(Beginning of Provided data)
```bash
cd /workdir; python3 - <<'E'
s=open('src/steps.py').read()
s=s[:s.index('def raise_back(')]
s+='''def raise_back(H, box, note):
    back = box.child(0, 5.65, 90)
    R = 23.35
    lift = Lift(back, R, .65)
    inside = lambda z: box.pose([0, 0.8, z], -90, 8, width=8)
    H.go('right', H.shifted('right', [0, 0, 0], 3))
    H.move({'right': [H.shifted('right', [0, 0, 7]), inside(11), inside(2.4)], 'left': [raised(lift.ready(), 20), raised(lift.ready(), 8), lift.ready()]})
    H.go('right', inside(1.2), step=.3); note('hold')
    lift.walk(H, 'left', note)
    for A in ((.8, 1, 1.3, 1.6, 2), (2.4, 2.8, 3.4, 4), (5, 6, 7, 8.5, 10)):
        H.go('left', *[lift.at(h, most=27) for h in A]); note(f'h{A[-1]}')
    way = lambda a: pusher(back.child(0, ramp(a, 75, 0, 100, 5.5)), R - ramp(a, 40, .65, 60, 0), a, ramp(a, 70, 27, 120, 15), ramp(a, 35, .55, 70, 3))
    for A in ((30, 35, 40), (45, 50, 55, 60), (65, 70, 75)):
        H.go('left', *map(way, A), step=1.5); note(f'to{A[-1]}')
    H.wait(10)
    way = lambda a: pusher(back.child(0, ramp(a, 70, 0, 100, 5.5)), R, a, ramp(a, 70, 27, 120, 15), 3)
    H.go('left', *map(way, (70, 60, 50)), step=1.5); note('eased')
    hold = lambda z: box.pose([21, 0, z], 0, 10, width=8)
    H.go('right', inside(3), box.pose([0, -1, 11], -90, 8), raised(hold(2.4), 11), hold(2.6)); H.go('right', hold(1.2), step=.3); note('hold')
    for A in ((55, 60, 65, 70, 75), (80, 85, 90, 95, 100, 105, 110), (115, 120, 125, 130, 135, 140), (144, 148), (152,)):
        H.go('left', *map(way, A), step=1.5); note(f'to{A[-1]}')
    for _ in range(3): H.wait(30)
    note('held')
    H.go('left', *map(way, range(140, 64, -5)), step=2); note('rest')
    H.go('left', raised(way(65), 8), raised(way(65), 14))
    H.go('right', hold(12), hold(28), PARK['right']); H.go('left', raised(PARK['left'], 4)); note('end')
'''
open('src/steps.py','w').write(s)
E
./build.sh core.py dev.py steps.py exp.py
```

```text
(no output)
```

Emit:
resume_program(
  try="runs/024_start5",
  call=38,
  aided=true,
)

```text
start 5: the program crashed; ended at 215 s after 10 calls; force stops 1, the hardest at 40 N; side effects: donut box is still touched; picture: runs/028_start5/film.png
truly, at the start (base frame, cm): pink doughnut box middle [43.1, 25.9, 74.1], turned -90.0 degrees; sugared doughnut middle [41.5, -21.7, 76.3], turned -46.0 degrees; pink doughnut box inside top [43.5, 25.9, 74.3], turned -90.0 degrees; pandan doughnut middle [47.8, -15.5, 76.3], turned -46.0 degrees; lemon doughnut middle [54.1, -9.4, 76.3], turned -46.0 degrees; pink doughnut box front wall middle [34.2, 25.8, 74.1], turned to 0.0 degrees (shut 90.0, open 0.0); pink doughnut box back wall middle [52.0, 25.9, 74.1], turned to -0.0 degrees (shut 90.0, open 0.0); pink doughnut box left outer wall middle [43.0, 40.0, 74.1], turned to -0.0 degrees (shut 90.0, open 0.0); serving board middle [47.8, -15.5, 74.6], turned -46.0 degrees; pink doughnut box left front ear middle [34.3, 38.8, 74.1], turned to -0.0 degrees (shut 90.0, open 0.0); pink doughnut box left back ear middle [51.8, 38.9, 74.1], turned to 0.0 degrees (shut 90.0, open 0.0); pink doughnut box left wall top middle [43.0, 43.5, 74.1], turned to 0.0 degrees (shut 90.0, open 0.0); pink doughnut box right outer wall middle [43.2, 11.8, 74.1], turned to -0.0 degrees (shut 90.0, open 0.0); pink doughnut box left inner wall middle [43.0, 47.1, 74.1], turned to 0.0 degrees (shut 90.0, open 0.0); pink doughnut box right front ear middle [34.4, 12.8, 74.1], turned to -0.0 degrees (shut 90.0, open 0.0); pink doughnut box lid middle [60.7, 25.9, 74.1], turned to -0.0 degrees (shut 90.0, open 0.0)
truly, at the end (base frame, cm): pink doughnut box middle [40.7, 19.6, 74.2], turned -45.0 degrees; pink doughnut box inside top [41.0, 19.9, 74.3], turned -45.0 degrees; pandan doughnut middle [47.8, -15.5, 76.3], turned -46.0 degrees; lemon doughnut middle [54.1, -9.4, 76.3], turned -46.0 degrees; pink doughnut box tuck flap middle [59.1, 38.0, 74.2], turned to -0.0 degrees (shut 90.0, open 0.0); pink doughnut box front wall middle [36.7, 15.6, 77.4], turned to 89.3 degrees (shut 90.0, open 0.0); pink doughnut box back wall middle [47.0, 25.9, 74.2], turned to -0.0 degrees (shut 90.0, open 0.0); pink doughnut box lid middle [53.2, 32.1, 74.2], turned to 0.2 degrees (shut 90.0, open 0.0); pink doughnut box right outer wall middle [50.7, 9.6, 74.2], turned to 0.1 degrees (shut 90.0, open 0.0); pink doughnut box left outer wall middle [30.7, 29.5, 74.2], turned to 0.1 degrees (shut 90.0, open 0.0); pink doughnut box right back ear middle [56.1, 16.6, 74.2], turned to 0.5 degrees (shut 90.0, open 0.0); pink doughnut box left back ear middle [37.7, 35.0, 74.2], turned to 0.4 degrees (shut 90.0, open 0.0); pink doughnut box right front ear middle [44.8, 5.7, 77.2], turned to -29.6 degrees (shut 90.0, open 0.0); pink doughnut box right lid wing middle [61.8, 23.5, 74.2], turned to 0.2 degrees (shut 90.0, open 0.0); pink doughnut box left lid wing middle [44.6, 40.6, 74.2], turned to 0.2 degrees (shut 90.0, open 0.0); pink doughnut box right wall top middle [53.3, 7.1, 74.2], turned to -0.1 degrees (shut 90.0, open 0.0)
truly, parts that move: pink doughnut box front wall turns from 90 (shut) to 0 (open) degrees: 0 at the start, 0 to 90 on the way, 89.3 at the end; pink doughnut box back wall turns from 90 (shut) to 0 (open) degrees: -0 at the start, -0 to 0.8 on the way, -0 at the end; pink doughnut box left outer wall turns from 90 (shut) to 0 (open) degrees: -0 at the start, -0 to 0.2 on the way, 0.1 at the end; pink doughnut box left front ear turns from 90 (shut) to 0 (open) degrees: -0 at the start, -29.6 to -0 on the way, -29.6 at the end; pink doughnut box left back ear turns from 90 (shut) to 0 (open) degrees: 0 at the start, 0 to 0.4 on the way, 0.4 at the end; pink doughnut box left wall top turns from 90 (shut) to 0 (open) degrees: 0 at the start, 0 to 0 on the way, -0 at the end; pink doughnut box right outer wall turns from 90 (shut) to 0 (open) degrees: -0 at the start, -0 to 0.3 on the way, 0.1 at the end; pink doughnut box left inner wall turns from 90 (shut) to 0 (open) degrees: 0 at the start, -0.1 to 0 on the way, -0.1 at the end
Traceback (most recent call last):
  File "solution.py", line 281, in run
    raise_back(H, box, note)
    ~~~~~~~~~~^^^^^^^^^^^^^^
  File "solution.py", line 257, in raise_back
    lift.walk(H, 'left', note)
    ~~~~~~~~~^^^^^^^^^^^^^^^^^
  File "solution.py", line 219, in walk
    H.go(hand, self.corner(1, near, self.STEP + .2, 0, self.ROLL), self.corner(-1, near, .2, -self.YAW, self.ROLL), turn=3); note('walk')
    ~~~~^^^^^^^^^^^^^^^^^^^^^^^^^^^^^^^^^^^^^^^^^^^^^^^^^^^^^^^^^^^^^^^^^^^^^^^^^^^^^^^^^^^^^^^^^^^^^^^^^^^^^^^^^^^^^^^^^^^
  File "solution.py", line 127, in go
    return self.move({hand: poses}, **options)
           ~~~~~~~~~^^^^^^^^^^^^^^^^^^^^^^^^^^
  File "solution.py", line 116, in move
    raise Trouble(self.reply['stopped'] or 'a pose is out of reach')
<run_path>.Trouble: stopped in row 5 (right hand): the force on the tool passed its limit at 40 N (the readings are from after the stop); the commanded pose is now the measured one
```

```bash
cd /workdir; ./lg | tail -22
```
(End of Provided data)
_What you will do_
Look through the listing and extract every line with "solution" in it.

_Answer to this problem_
  File "solution.py", line 281, in run
  File "solution.py", line 257, in raise_back
  File "solution.py", line 219, in walk
  File "solution.py", line 127, in go
  File "solution.py", line 116, in move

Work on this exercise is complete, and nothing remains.